Phase modulation as a method of data transmission

As is known, the radio frequency signal consists of a carrier, which is based on radio emission in the form of a simple harmonic oscillation u (t) = U cos (ωt + φ). It follows that there are three independent parameters in the signal of the carrier frequency, affecting which you can capture changes in the control signal.

This implies the possibility of three types: amplitude (AM), frequency (FM) and phase modulation (FM).

Phase modulation is a method of transmitting analog or digital information by changing the initial angle (phase) φ _{0 of the} carrier frequency of the transmitted signal.
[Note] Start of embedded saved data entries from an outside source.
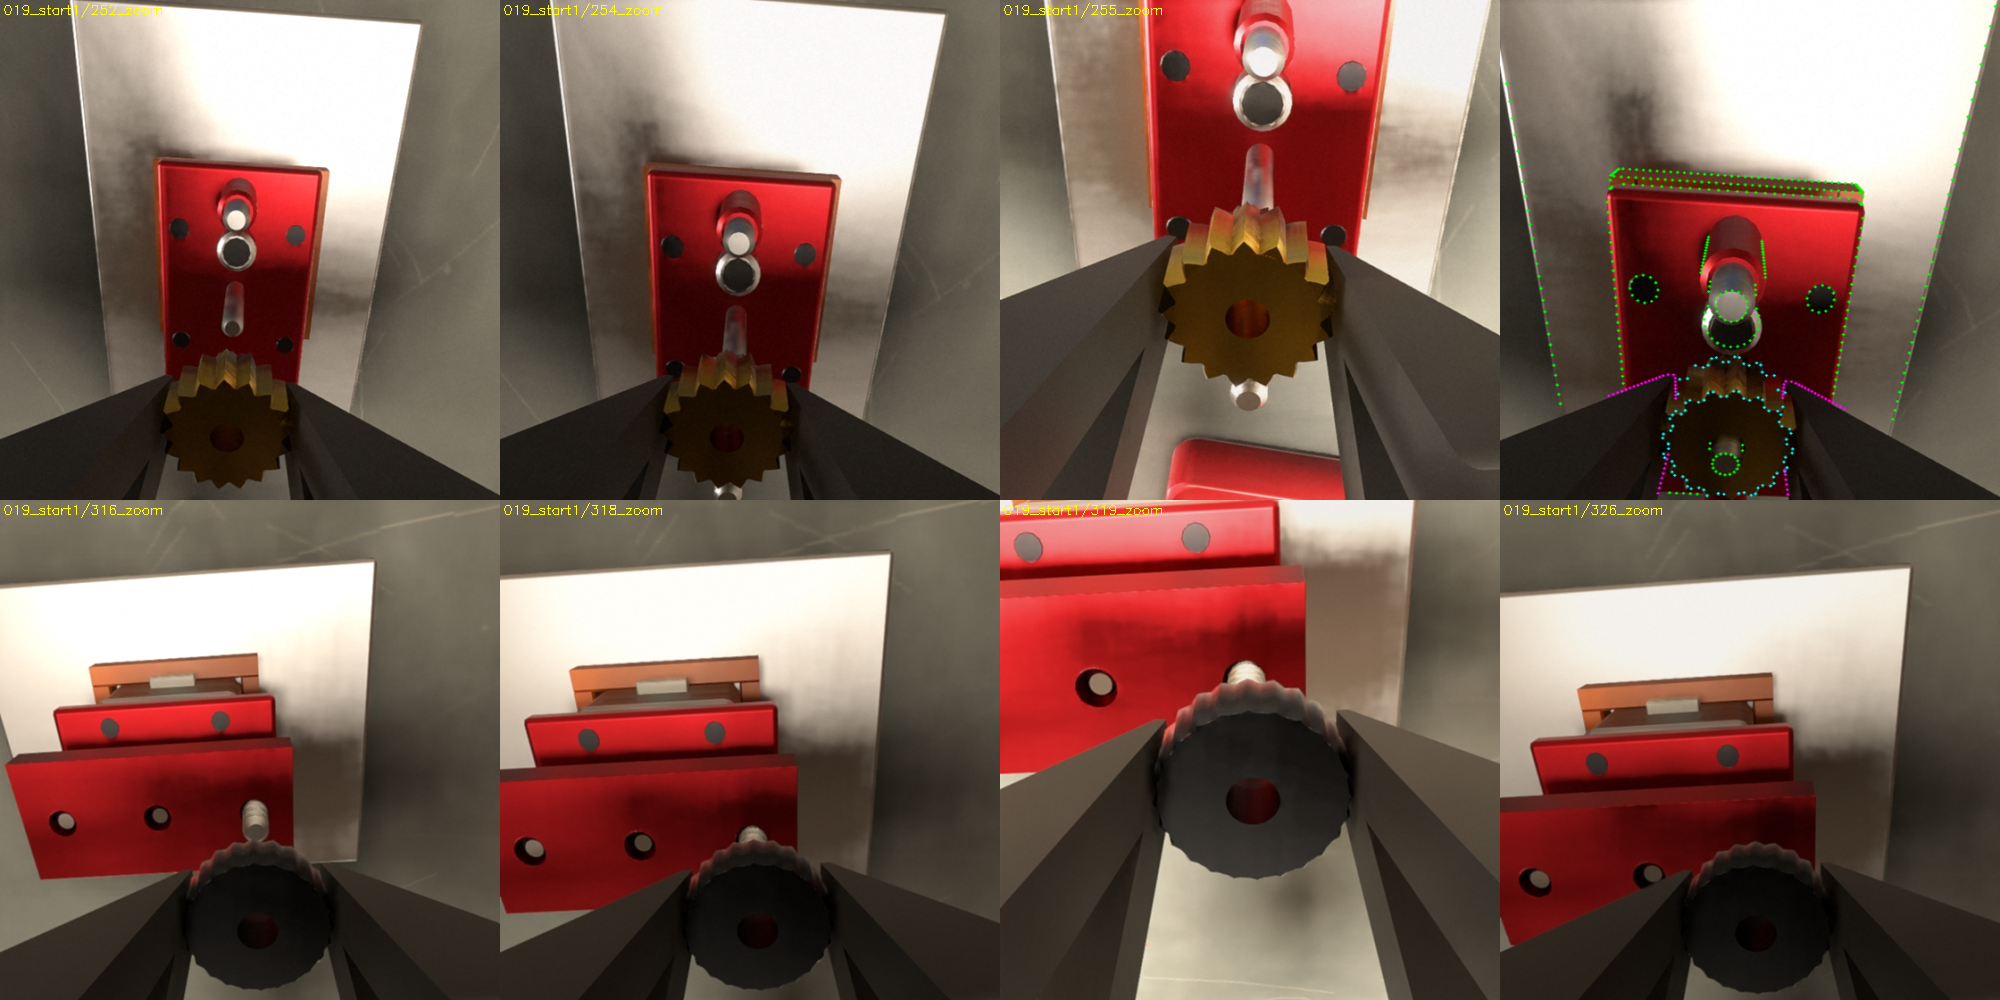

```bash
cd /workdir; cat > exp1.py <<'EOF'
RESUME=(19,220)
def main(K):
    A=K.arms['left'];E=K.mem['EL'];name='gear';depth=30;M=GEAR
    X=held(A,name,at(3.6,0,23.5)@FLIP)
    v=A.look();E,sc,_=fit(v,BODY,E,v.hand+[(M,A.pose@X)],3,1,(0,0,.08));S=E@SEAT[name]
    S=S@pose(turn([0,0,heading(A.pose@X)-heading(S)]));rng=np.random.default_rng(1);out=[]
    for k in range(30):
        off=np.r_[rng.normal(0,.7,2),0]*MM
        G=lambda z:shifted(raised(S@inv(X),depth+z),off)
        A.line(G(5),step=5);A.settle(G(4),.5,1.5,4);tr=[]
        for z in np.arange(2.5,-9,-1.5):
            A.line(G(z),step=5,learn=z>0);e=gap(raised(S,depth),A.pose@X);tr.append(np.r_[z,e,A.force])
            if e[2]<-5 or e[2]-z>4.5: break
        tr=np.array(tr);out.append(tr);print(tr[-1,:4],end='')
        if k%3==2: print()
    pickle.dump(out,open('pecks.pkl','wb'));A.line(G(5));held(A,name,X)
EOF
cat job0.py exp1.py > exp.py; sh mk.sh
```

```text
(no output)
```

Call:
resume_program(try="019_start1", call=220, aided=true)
With it, the phase φ (t) depends on the amplitude of the control (modulating) signal, i.e. Φ (t) = ω _{0 t} + Δφ ∙ sinΩt + φ ₀ = = φ _{0 +} ke (t), where k is the proportionality coefficient.

The phase-modulated signal is generally described by the expression u (t) = U _n Sin [ωt + φ (t)].

When modulating in one tone [e (t) = E sin Ωt], we have: φ (t) = φ ₀ + kE sin Ωt = φ ₀ + Δφ _max sin Ωt.

After substituting the value of φ (t) into the equation of the phase-modulated signal, we obtain u (t) = U _n sin (ω _n t + φ ₀ + Δφ _max sin Ωt), where Δφ _max is the maximum phase change proportional to the amplitude of the control voltage. Δφ _max is otherwise called the angular modulation index and is denoted by m.

As can be seen, with FM, m = Δφ _max = kE. The instantaneous value of the phase angle θ (t) changing in time is equal to Θ (t) = ω _n t + φ ₀ + msin Ωt, so that ω = d Θ (t) / dt = ω _n + mΩ cosΩt, where mΩ = Δφ _max Ω = Δω _n = kEΩ is the maximum frequency deviation from ωH at FM, directly proportional to the amplitude and frequency of the modulating oscillation.

Thus, with FM, the modulation index characterizing the maximum phase change is proportional to the amplitude of the control signal and does not depend on the modulation frequency. The change in frequency relative to the mean value (deviation) varies directly in proportion to the amplitude and frequency of the modulating voltage.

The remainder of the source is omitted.